The Secreted Protein Rv1860 of Mycobacterium tuberculosis Stimulates Human Polyfunctional CD8+ T Cells

Abstract

We previously reported that Rv1860 protein from Mycobacterium tuberculosis stimulated CD4(+)and CD8(+)T cells secreting gamma interferon (IFN-γ) in healthy purified protein derivative (PPD)-positive individuals and protected guinea pigs immunized with a DNA vaccine and a recombinant poxvirus expressing Rv1860 from a challenge with virulent M. tuberculosis We now show Rv1860-specific polyfunctional T (PFT) cell responses in the blood of healthy latently M. tuberculosis-infected individuals dominated by CD8(+) T cells, using a panel of 32 overlapping peptides spanning the length of Rv1860. Multiple subsets of CD8(+) PFT cells were significantly more numerous in healthy latently infected volunteers (HV) than in tuberculosis (TB) patients (PAT). The responses of peripheral blood mononuclear cells (PBMC) from PAT to the peptides of Rv1860 were dominated by tumor necrosis factor alpha (TNF-α) and interleukin-10 (IL-10) secretions, the former coming predominantly from non-T cell sources. Notably, the pattern of the T cell response to Rv1860 was distinctly different from those of the widely studied M. tuberculosis antigens ESAT-6, CFP-10, Ag85A, and Ag85B, which elicited CD4(+) T cell-dominated responses as previously reported in other cohorts.
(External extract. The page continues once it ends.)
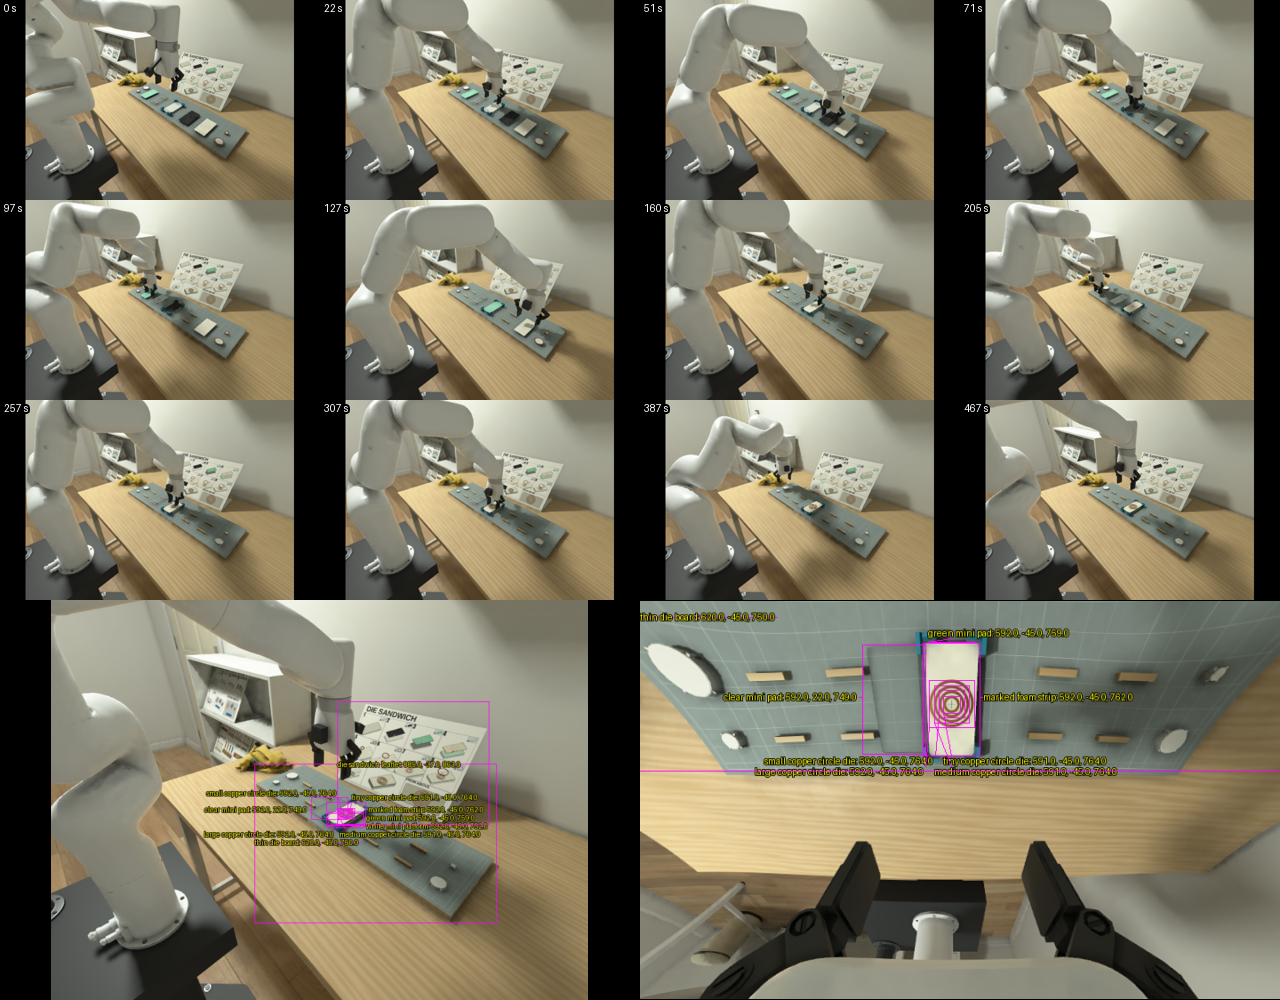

We further identified a peptide spanning amino acids 21 to 39 of the Rv1860 protein with the potential to distinguish latent TB infection from disease due to its ability to stimulate differential cytokine signatures in HV and PAT. We suggest that a TB vaccine carrying these and other CD8(+) T-cell-stimulating antigens has the potential to prevent progression of latent M. tuberculosis infection to TB disease.

FIG 1

Percentages of volunteers whose PBMC showed proliferative responses to individual 20-mer peptides derived from Rv1860 among 28 latently M. tuberculosis-infected healthy volunteers (HV) (A) and 20 TB patients (PAT) (B). The three most immunodominant peptides, 1803, 1821, and 1826, are highlighted in panel A.

FIG 2

Proliferation and cytokine secretions by PBMC in response to immunodominant peptides from Rv1860. (A) Peptide 1803; (B) peptide 1821; (C) peptide 1826. Twenty-eight HV and 20 PAT were compared. The P values for significant differences between the two groups were computed using Mann-Whitney tests; the P values that did not remain significant after Bonferroni's correction are indicated as ns (not significant).

FIG 3

Polychromatic flow cytometry analysis of cytokine production profiles of Rv1860-derived peptide-specific T cells from latently M. tuberculosis infected volunteers (HV). Whole-blood ICC samples stimulated with a mixture of peptides 1803, 1821, and 1826 were stained and analyzed as described in Materials and Methods. Percentages of CD4⁺ (left bar in each pair) were compared with those of CD8⁺ (right bar in each pair) T cells secreting the different combinations of cytokines IFN-γ, IL-2, TNF-α, and MIP-1β indicated below the pairs of bars as + or − signs. The boxes represent the 25th and 75th percentile values, and the bars denote medians. Dots represent individual values. ^#P values computed by the nonparametric Wilcoxon test for significant differences between CD4⁺ and CD8⁺; *significant P values below the Bonferroni-corrected critical value of 0.05/15 = 0.0033.

FIG 4

Polychromatic flow cytometry analysis of cytokine production profiles of Rv1860-derived peptide-specific T cells in TB patients (PAT). Whole-blood ICC samples stimulated with a mixture of peptides 1803, 1821, and 1826 were stained and analyzed as described in Materials and Methods. Percentages of CD4⁺ (left bar in each pair) were compared with those of CD8⁺ (right bar in each pair) T cells secreting the different combinations of cytokines IFN-γ, IL-2, TNF-α, and MIP-1β indicated below the pairs of bars as + or −. The boxes represent the 25th and 75th percentile values, and the bars denote medians. Dots represent individual values. ^#P values computed by the nonparametric Wilcoxon test for significant differences between CD4⁺ and CD8⁺; *significant P values below the Bonferroni-corrected critical value of 0.05/15 = 0.0033.

FIG 5

Polyfunctional human T cell response to secreted antigen ESAT-6. The plots show comparisons of frequencies of CD4⁺ (left bar in each pair) with CD8⁺ (right bar in each pair) T cells in latently infected HV (top panel) and PAT (bottom panel) secreting different combinations of the cytokines IFN-γ, IL-2, TNF-α, and MIP-1β indicated below the pairs of bars as + or −. ^#P values for significant differences between HV and PAT computed by the nonparametric Wilcoxon test available within SPICE. None of the values were significant following Bonferroni's correction for multiple comparisons.